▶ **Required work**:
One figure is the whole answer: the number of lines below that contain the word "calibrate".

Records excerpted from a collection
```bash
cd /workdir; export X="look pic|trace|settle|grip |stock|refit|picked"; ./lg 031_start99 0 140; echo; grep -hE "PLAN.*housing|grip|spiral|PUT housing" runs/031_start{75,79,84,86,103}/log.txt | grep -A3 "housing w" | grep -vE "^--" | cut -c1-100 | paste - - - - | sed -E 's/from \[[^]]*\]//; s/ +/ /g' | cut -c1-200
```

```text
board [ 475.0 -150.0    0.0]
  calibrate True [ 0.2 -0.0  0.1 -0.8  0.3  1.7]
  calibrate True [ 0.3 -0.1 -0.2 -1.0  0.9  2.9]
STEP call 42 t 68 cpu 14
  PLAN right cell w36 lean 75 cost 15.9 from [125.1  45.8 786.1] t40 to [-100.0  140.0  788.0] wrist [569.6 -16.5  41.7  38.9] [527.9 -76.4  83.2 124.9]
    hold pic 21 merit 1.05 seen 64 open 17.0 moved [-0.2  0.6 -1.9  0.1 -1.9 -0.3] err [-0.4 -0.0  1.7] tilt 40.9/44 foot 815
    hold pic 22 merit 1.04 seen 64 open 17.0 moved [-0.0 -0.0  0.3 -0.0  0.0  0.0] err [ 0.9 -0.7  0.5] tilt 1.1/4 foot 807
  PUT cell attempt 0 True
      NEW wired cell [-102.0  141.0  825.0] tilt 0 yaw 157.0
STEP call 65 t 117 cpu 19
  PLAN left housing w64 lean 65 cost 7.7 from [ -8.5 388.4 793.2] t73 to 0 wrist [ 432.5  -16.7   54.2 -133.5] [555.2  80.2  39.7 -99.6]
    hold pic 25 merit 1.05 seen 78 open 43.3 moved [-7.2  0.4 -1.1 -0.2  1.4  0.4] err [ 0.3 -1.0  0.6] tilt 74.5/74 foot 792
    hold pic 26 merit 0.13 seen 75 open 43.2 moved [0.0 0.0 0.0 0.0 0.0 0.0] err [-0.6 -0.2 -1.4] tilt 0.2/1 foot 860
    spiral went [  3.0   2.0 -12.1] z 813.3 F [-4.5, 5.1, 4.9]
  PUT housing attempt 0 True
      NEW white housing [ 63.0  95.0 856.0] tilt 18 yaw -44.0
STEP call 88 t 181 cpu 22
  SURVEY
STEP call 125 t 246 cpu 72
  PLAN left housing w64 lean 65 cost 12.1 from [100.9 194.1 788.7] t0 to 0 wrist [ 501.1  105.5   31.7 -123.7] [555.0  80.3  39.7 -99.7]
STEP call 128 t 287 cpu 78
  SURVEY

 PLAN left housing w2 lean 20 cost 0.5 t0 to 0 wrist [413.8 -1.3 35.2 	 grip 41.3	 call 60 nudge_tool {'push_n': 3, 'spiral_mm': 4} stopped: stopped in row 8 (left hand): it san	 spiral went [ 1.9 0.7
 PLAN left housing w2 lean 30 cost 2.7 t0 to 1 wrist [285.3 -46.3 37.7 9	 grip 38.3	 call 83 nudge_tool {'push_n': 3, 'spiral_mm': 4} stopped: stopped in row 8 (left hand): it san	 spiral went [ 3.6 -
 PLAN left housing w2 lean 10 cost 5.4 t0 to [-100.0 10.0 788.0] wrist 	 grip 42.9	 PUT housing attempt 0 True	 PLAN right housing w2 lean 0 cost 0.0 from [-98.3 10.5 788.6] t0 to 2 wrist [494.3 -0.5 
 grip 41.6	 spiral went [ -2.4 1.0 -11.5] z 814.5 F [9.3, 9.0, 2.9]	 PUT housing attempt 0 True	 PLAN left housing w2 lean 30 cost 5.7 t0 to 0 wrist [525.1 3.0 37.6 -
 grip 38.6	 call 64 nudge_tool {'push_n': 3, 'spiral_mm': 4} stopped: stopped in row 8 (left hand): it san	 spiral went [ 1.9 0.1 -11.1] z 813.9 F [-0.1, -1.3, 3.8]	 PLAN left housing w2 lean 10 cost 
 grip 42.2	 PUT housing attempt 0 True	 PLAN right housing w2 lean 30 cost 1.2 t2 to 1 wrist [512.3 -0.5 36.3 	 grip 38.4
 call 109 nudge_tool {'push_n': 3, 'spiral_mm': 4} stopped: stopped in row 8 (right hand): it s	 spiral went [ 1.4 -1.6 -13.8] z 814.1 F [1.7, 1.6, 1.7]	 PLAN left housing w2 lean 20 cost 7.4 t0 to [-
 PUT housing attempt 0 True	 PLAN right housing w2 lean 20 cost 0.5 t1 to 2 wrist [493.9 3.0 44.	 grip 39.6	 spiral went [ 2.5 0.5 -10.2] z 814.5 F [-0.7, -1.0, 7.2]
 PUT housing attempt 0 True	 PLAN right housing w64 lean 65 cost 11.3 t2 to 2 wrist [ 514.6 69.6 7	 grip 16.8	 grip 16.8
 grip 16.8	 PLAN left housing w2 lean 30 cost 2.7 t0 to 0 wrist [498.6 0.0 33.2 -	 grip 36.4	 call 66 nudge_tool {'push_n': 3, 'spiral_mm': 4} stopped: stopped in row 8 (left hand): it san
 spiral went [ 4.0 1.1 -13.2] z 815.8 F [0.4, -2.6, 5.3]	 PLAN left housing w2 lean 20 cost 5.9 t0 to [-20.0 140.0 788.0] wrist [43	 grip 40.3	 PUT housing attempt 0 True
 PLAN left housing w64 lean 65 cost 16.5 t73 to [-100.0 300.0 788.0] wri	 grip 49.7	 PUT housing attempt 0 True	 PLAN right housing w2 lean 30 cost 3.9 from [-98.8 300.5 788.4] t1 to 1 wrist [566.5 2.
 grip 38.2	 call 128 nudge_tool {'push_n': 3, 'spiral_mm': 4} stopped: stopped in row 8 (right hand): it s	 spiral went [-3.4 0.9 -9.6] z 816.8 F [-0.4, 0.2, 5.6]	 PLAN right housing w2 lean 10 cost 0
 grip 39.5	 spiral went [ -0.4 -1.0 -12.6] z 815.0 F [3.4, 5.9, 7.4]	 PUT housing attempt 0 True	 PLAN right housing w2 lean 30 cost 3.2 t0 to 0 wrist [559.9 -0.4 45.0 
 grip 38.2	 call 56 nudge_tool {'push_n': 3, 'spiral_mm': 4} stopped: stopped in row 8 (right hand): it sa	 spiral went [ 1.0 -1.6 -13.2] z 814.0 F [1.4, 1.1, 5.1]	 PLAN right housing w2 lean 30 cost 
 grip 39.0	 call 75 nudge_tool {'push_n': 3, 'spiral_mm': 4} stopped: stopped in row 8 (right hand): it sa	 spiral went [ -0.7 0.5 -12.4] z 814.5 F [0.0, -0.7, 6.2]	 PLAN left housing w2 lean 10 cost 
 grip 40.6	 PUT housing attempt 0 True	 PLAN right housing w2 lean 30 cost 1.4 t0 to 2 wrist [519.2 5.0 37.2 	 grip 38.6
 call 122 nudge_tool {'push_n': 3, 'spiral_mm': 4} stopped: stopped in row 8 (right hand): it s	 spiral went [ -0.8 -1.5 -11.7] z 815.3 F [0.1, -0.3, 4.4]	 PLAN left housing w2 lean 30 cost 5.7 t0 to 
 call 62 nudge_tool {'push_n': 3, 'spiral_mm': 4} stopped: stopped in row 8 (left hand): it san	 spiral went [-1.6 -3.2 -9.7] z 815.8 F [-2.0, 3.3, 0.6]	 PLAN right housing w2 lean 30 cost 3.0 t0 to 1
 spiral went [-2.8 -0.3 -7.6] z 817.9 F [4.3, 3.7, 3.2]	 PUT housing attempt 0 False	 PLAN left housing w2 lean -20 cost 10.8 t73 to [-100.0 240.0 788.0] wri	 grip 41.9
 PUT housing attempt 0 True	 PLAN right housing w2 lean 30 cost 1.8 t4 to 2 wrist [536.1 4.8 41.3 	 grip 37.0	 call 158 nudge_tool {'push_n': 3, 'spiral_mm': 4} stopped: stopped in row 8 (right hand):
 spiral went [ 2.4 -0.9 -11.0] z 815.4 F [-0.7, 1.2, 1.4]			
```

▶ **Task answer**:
2